In TRIMs, Australia and the Third World countries had questioned the justification of any prohibitive actions, with some questioning even the existence of a mandate.

In Agriculture, the EC had been "under vociferous pressure" to eliminate the main elements of its double price system - variable levies, internal support and export restitution (subsidies). From the beginning the EC had made clear this was a non-starter, but that it was ready to negotiate without dismantling the basis of its present system. "In this as in others, all-or-nothing attitudes, which are the negation of real negotiations, have weighed heavily on the negotiating process".

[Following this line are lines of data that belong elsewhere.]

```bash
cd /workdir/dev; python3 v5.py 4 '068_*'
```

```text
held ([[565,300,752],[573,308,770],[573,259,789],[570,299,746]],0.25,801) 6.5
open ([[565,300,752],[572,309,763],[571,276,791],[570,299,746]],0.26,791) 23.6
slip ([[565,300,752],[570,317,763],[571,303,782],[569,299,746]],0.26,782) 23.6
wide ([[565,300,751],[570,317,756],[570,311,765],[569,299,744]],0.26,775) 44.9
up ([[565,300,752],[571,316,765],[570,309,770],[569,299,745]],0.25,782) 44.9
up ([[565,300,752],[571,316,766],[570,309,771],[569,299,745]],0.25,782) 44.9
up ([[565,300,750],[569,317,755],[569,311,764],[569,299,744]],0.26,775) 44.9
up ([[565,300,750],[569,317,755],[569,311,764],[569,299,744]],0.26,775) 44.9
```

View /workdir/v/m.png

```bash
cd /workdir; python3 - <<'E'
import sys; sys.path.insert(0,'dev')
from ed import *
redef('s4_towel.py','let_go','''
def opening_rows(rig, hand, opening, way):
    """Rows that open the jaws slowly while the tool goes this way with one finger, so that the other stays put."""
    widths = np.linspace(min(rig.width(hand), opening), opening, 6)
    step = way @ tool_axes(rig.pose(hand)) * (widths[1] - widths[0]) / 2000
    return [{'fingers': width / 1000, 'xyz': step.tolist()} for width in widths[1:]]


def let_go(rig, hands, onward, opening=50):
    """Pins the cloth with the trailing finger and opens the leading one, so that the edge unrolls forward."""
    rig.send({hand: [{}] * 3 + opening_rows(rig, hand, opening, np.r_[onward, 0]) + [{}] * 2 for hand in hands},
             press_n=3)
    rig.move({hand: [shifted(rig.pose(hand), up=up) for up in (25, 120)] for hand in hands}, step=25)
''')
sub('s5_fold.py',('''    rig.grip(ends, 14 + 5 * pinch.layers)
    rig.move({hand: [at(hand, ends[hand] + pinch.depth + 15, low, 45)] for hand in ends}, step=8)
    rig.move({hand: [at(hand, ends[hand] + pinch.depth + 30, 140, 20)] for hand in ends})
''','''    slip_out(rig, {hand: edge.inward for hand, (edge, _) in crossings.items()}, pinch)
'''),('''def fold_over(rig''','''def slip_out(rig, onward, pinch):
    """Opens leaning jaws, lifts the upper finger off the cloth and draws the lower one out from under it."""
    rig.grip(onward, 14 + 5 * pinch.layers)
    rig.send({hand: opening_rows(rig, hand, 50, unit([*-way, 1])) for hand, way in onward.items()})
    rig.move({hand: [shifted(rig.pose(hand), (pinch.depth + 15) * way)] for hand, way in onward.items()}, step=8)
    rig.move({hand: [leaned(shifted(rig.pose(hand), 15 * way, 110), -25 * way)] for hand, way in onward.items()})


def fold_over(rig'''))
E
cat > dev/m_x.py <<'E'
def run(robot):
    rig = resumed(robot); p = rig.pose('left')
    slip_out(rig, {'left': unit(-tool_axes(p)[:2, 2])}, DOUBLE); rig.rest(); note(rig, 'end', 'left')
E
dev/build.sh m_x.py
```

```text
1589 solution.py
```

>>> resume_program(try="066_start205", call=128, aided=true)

The success or failure of the Ministerial meeting would depend upon ability of Ministers to reach political breakthroughs in the main areas of the negotiations.

In agriculture, where no real negotiations had taken place, while there were important disagreements, there was also agreement that the reforms should address the three main areas - internal support, market access and export competition as well as sanitary and phyto-sanitary regulations. "Our disagreement is over the depth and speed of the reform", Paemen said.

In market access, the EC had resisted pressures to reduce its offer based on an across-the-board reduction but a readjustment would be inevitable on the basis of present counter-proposals.

Third World countries could not escape responsibility for success of the Round and they like the ICs must agree to play by "all the rules". Within the limits of their economic development, the EC expected them to contribute to market opening.

In Textiles, which had never been effectively integrated into the multilateral rules, what was needed was concrete evidence of market opening for textile products worldwide, accompanied by clear GATT rules in key sectors - anti-dumping, subsidies and counterfeiting - so that integration could proceed and could be achieved.

The Services text was "extremely unsatisfactory" since it contained no substantive contribution to possible provisions on Financial Services. There was an "ocean of brackets" in the text, which it would be well nigh impossible for Ministers or even senior officials to distinguish substantive political options from technicalities. Ministers at Brussels would have to find rapidly a means to address the real issues.

The proposal over MFN (U.S. formulation for conditional MFN and perpetual derogation) would fundamentally undermine the prospects of a balanced outcome acceptable to all.

There was a collective responsibility to bring to fruition at political level the best of four years of work. It was not easy.

But the alternative and foreseeable consequences of failure of the Round "oblige us to extend our efforts and imagination to the limit in order to achieve the indispensable political breakthroughs in Brussels".